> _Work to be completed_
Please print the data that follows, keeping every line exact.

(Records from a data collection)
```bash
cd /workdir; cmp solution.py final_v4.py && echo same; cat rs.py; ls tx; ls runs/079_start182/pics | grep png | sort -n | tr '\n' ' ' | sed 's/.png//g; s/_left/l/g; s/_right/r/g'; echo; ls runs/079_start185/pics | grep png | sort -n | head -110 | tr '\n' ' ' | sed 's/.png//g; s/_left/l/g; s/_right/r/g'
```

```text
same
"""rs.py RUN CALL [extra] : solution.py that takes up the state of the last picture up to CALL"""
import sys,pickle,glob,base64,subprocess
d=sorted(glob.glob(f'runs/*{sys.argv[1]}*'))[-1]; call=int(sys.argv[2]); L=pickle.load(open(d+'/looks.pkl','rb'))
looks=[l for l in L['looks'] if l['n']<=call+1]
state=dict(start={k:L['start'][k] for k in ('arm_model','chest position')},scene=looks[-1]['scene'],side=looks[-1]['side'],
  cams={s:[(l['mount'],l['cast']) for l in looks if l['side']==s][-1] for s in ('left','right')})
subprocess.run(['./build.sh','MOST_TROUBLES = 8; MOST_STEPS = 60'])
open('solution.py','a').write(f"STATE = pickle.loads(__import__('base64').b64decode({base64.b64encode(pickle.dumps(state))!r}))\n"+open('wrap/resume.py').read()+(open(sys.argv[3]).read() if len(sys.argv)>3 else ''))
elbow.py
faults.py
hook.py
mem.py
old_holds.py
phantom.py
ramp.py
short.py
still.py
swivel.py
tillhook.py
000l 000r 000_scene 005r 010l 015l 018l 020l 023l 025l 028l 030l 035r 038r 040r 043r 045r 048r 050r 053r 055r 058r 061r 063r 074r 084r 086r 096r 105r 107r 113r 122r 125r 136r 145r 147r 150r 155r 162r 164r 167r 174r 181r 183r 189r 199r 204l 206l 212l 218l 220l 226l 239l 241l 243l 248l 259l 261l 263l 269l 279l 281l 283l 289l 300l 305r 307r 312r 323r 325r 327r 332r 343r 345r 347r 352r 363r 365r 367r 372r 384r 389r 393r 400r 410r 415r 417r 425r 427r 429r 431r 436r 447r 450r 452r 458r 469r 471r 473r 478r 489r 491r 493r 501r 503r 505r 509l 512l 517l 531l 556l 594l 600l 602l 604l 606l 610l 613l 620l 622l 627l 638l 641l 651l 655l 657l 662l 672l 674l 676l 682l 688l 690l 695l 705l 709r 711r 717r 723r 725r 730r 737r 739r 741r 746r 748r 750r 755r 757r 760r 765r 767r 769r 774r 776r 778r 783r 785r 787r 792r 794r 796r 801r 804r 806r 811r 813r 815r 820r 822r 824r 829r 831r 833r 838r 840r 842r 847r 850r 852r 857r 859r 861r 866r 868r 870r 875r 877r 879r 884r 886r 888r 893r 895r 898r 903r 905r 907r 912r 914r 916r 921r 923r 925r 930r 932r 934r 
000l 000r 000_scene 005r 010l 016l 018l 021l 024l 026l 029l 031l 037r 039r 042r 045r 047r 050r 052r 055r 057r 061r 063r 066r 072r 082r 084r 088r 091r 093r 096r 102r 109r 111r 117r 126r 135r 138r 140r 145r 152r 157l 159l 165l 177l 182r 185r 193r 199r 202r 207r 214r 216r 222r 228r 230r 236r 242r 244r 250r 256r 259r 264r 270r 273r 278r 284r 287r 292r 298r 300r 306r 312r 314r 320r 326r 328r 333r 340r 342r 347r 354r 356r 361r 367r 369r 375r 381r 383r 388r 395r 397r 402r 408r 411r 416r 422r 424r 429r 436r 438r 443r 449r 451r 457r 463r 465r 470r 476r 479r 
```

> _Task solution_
```bash
cd /workdir; cmp solution.py final_v4.py && echo same; cat rs.py; ls tx; ls runs/079_start182/pics | grep png | sort -n | tr '\n' ' ' | sed 's/.png//g; s/_left/l/g; s/_right/r/g'; echo; ls runs/079_start185/pics | grep png | sort -n | head -110 | tr '\n' ' ' | sed 's/.png//g; s/_left/l/g; s/_right/r/g'
```

```text
same
"""rs.py RUN CALL [extra] : solution.py that takes up the state of the last picture up to CALL"""
import sys,pickle,glob,base64,subprocess
d=sorted(glob.glob(f'runs/*{sys.argv[1]}*'))[-1]; call=int(sys.argv[2]); L=pickle.load(open(d+'/looks.pkl','rb'))
looks=[l for l in L['looks'] if l['n']<=call+1]
state=dict(start={k:L['start'][k] for k in ('arm_model','chest position')},scene=looks[-1]['scene'],side=looks[-1]['side'],
  cams={s:[(l['mount'],l['cast']) for l in looks if l['side']==s][-1] for s in ('left','right')})
subprocess.run(['./build.sh','MOST_TROUBLES = 8; MOST_STEPS = 60'])
open('solution.py','a').write(f"STATE = pickle.loads(__import__('base64').b64decode({base64.b64encode(pickle.dumps(state))!r}))\n"+open('wrap/resume.py').read()+(open(sys.argv[3]).read() if len(sys.argv)>3 else ''))
elbow.py
faults.py
hook.py
mem.py
old_holds.py
phantom.py
ramp.py
short.py
still.py
swivel.py
tillhook.py
000l 000r 000_scene 005r 010l 015l 018l 020l 023l 025l 028l 030l 035r 038r 040r 043r 045r 048r 050r 053r 055r 058r 061r 063r 074r 084r 086r 096r 105r 107r 113r 122r 125r 136r 145r 147r 150r 155r 162r 164r 167r 174r 181r 183r 189r 199r 204l 206l 212l 218l 220l 226l 239l 241l 243l 248l 259l 261l 263l 269l 279l 281l 283l 289l 300l 305r 307r 312r 323r 325r 327r 332r 343r 345r 347r 352r 363r 365r 367r 372r 384r 389r 393r 400r 410r 415r 417r 425r 427r 429r 431r 436r 447r 450r 452r 458r 469r 471r 473r 478r 489r 491r 493r 501r 503r 505r 509l 512l 517l 531l 556l 594l 600l 602l 604l 606l 610l 613l 620l 622l 627l 638l 641l 651l 655l 657l 662l 672l 674l 676l 682l 688l 690l 695l 705l 709r 711r 717r 723r 725r 730r 737r 739r 741r 746r 748r 750r 755r 757r 760r 765r 767r 769r 774r 776r 778r 783r 785r 787r 792r 794r 796r 801r 804r 806r 811r 813r 815r 820r 822r 824r 829r 831r 833r 838r 840r 842r 847r 850r 852r 857r 859r 861r 866r 868r 870r 875r 877r 879r 884r 886r 888r 893r 895r 898r 903r 905r 907r 912r 914r 916r 921r 923r 925r 930r 932r 934r 
000l 000r 000_scene 005r 010l 016l 018l 021l 024l 026l 029l 031l 037r 039r 042r 045r 047r 050r 052r 055r 057r 061r 063r 066r 072r 082r 084r 088r 091r 093r 096r 102r 109r 111r 117r 126r 135r 138r 140r 145r 152r 157l 159l 165l 177l 182r 185r 193r 199r 202r 207r 214r 216r 222r 228r 230r 236r 242r 244r 250r 256r 259r 264r 270r 273r 278r 284r 287r 292r 298r 300r 306r 312r 314r 320r 326r 328r 333r 340r 342r 347r 354r 356r 361r 367r 369r 375r 381r 383r 388r 395r 397r 402r 408r 411r 416r 422r 424r 429r 436r 438r 443r 449r 451r 457r 463r 465r 470r 476r 479r 
```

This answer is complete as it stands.